Peki 40 yıl sonra Kaypakkaya yoldaş ve daha sonrasında komünist hareketin
yarattığı fabrika işçi ilişkilerinin onda birisini bile örgütleme,
fabrika ilişkisi yaratma ve hücreleşme, sendikal çalışmalar yakalamayı
başaramayan MLKP’nin kendisini komünist, ama gerçek komünistleri
küçük burjuva olarak nitelemeye kalkışması ne kadar doğru ve dürüst
bir yaklaşımdır? Bu açıktan “benimse iyidir ötesi tufandır” biçimindeki
küçük-burjuva oportünist inkarcı bir değerlendirme değil mi?

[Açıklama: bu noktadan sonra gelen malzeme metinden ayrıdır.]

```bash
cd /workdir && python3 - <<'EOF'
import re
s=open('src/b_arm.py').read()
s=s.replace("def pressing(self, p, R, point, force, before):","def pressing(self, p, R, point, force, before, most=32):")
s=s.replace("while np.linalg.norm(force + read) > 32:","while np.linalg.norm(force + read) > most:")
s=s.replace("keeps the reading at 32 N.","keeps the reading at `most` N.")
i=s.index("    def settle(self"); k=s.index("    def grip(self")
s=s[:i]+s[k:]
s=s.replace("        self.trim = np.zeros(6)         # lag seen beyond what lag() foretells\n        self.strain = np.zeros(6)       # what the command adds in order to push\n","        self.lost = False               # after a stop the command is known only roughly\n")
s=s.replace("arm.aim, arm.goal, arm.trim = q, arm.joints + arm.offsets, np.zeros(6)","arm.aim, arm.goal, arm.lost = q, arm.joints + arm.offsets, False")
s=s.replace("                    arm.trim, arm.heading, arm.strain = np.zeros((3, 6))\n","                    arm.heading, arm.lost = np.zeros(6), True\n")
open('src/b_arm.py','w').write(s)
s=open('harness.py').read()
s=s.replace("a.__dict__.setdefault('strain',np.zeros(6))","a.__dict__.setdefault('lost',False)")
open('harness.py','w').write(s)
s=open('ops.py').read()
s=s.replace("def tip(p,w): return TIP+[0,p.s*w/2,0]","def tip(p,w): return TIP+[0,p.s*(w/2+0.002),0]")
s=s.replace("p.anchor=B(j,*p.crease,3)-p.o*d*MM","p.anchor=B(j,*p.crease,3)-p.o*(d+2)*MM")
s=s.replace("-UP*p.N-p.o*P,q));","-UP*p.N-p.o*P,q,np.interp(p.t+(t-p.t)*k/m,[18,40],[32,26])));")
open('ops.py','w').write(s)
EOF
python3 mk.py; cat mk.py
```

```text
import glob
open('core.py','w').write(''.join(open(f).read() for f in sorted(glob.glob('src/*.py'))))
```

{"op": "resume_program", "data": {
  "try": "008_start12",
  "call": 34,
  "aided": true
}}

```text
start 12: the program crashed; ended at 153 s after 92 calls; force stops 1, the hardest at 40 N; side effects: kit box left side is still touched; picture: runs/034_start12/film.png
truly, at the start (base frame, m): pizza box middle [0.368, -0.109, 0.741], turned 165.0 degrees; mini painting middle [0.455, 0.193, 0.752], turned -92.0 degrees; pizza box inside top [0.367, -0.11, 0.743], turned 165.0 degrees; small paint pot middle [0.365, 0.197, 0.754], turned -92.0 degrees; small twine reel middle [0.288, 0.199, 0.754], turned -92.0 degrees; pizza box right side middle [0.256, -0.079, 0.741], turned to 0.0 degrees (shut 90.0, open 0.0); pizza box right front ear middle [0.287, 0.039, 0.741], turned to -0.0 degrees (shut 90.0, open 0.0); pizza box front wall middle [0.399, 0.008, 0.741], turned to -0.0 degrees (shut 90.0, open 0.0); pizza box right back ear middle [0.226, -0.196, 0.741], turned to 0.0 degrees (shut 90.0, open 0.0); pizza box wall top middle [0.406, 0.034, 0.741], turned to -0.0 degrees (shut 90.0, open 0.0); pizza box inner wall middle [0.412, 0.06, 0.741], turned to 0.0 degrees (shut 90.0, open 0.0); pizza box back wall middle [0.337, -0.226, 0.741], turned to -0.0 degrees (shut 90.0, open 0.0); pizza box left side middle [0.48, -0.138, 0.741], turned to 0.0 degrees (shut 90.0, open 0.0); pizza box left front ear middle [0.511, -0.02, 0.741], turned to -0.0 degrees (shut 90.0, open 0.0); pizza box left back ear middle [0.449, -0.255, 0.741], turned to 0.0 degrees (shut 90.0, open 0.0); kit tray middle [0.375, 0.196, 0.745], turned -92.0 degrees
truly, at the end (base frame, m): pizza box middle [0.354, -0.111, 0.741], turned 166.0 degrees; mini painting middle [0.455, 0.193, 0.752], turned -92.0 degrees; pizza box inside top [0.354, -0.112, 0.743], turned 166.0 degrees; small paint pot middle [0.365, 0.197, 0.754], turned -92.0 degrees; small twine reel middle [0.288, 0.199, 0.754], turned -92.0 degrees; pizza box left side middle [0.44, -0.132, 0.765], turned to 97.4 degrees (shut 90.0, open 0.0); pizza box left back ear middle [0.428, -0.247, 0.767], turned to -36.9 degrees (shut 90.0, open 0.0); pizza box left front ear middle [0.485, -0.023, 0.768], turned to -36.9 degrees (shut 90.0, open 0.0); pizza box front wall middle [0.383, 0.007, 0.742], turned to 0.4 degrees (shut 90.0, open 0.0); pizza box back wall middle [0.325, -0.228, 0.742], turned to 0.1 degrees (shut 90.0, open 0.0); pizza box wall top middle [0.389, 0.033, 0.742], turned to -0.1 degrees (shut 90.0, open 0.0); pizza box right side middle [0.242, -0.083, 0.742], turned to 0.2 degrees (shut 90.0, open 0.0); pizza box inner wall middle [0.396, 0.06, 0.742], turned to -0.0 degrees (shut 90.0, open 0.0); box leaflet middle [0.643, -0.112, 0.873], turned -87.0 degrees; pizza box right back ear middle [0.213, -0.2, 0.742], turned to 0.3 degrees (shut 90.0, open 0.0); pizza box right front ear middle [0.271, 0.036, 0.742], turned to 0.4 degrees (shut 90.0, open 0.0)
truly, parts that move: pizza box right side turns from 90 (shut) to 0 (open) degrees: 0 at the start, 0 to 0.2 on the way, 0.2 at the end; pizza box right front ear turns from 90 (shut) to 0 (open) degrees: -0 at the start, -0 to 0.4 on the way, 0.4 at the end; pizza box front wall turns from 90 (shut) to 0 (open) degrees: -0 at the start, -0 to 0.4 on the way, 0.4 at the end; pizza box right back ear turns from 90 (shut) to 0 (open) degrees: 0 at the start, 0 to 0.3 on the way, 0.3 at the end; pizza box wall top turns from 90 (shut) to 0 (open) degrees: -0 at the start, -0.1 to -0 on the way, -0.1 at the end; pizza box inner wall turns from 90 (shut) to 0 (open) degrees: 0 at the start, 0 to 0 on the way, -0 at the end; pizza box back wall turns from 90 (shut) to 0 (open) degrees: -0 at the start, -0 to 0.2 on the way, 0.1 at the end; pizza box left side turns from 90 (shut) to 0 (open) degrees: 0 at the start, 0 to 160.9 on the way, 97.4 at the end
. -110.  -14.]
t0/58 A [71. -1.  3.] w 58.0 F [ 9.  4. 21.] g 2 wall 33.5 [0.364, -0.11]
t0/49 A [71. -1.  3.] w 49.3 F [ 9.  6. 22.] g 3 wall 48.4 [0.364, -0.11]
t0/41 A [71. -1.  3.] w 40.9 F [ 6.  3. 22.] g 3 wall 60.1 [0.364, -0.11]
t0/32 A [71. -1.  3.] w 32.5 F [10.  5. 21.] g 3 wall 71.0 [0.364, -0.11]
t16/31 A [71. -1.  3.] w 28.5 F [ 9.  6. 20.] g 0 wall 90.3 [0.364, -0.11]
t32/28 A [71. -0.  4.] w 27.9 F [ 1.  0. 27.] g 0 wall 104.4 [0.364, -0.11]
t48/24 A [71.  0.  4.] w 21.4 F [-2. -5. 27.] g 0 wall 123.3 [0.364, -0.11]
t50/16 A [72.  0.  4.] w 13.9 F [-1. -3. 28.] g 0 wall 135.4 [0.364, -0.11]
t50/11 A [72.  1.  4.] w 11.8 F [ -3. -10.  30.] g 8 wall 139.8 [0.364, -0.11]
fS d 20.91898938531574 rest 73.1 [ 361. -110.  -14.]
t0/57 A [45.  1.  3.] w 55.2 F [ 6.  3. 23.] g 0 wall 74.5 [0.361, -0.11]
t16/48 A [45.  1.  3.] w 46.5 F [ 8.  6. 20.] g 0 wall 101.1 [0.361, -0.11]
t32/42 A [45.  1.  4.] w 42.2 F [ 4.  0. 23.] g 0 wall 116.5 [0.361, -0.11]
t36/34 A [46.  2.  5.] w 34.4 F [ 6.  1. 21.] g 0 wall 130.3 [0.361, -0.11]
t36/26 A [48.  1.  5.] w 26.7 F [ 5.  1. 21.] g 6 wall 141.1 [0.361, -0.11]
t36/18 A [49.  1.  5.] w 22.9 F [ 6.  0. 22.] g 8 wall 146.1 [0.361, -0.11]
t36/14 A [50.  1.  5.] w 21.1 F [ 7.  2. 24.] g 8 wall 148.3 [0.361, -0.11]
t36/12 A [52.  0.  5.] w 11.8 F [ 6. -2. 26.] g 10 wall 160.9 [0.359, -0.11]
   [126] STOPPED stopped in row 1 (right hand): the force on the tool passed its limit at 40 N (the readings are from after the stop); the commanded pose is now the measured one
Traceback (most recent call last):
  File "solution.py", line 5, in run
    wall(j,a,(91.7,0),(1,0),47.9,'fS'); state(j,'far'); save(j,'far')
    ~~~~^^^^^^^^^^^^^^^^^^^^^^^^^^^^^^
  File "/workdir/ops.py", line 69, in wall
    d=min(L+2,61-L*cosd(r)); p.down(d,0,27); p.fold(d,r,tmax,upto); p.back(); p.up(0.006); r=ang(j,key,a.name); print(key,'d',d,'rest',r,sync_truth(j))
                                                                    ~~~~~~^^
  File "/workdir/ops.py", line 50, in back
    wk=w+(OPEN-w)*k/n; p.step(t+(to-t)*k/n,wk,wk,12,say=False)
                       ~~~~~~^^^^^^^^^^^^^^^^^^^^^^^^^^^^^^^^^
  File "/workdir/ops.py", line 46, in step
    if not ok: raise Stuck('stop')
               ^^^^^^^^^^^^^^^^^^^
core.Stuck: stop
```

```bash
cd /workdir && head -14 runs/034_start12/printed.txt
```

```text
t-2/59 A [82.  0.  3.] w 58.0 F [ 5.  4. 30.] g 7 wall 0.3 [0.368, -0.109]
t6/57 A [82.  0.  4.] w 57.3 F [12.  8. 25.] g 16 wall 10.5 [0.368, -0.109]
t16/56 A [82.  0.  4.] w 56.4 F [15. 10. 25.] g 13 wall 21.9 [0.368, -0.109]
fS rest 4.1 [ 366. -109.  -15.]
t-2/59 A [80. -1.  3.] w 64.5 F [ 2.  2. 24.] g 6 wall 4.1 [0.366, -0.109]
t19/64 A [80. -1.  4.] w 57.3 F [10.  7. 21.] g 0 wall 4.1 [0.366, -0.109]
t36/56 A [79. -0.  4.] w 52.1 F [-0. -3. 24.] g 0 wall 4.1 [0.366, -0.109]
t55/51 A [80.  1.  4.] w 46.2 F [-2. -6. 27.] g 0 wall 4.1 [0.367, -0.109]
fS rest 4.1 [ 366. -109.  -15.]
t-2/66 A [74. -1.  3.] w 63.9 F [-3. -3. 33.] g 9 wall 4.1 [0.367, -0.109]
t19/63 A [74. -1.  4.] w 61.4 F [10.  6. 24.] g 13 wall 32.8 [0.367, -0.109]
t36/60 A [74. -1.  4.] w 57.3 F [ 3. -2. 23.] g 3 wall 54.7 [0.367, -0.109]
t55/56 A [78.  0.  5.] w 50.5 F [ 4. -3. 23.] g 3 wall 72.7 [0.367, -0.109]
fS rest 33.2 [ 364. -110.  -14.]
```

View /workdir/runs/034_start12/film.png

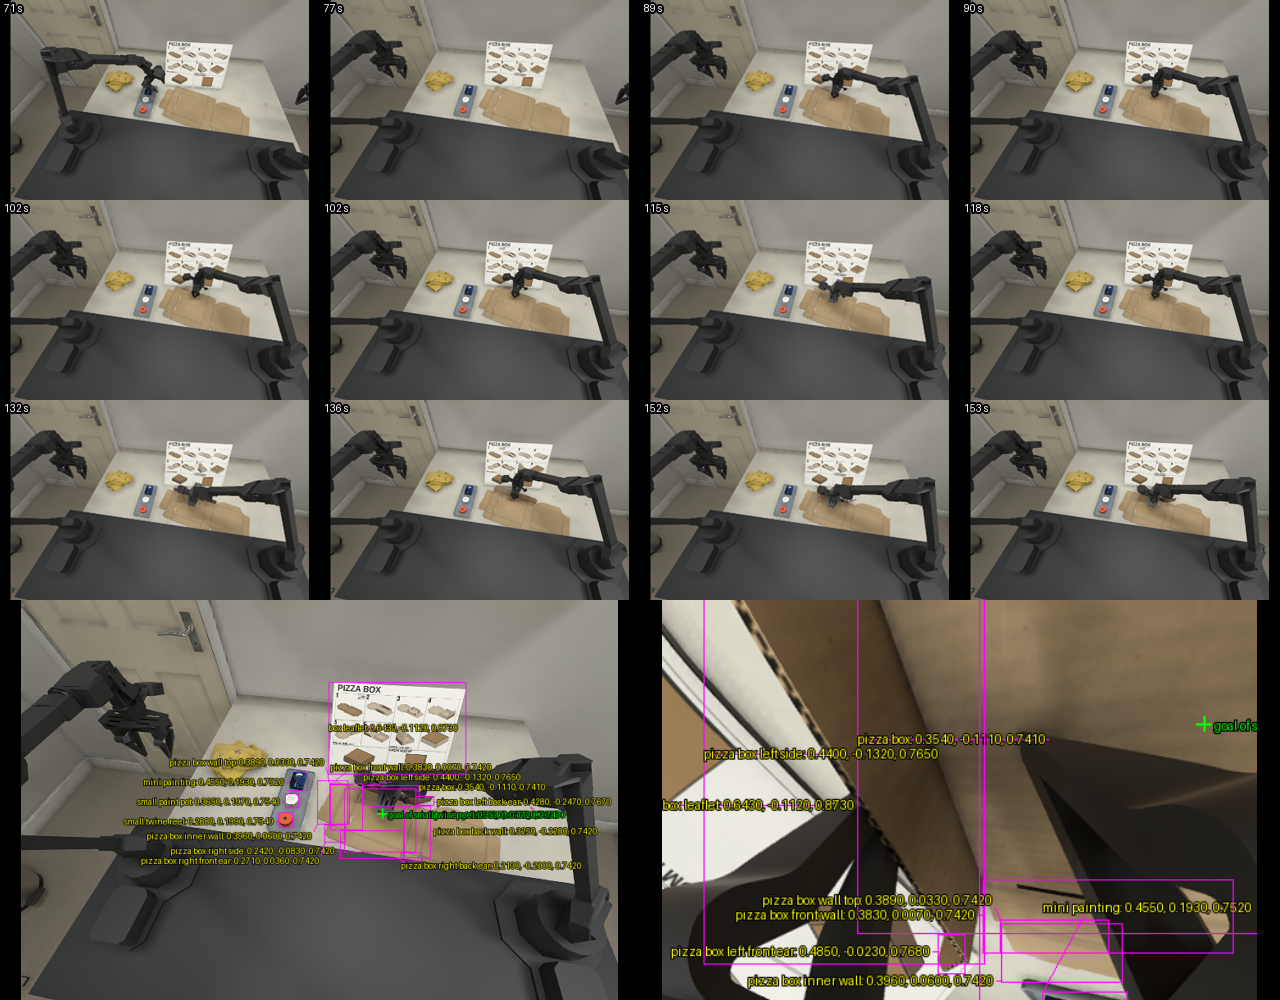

Nitekim MLKP’nin inkarcı oportünist görüşleri
kendi gerçekliğini kavrama ve değerlendirmede ayak bağı olmuştur
ve gelinen durumda kendi gerçekliğini açıklamada zorlandığı gibi
tam bir çıkmaz yaşamaktadır.
Ülkemizde küçük burjuvazi, nüfusun en büyük
kesimini oluşturan bir sınıftır. Bu sınıfın çıkarlarını savunan
ancak proletarya adına hareket etme iddiasında olan küçük burjuva
grup ve çevrelerin sayısı bir hayli kabarık. ML parti öğretisi, bu grup
ve çevrelerin yadsıdığı sorunlardan biridir. Bu gruplar biçimde
birbirlerinden ayrılıyor gözükseler de, özde aynı nokta da birleşmektedirler.
Genel
doğruları sıralayan ama iş ülke somutuna geldiğinde inkarcı anlayış,
partinin sübjektif koşullarının hazırlanmasını reddeden tabelacı
yaklaşım, ML parti öğretisinin günümüzde geçerliliği olmadığı
tezleri vb. oportünist anlayışların bazı örnekleridir. Hepsinin
ortak özelliği de küçük-burjuva bireyci sınıf tavrıdır. Dünyanın merkezine
kendilerini koyarak, kendilerini en büyük M-L ilan etmek amacıyla
teoriyi yaratmaya çalışmak, gerçekleri tarif ederek sözde tespitler
yapmak oportünist akımların ortak özelliklerinden biridir. Küçük burjuva
sınıf tavrının açık bir ifadesi olan bu yaklaşım tarzı düşünce planında
muğlaklık ve teorinin çarpıtılması ile birleşiyor. Sonuçta bütün
küçük-burjuva akımların vardıkları nokta ise, proletarya partisi
sorununda anti-Marksizm.
Küçük-burjuva
akımlar, Leninist parti teorisini katlederken partisiz komünist
partisi kurulacağı görüşüyle partinin sübjektif şartların tahrifine,
reformcu dönüşüm teorisine kadar bir dizi oportünist görüşler savunmaya
götürmektedir. Elbette bu oportünist cenahın görüşlerini burada tek
tek ele alıp eleştirmek yazımızın hacmini aşacaktır. Ama biz burada
oportünist anlayışlardan ikisi üzerinde duracağız. Bu iki oportünist
eğilim, genelde devrimci hareketin üzerinde birleştiği yaklaşımlar
olduğu için bu eleştirilerimiz diğer akımlar içinde geçerliliğini korumaktadır.
Bilindii gibi geçmişe
bakış alanında iki akım daha çok öne çıkarak oportünist görüşlerin sistemli
savunucuları olmuştur. Diğer akımlar, asıl olarak bu iki akımın özellikle
de TDKP’nin inkarcı mükemmeliyetçi görüşlerinin takipçileri olmuşlardır.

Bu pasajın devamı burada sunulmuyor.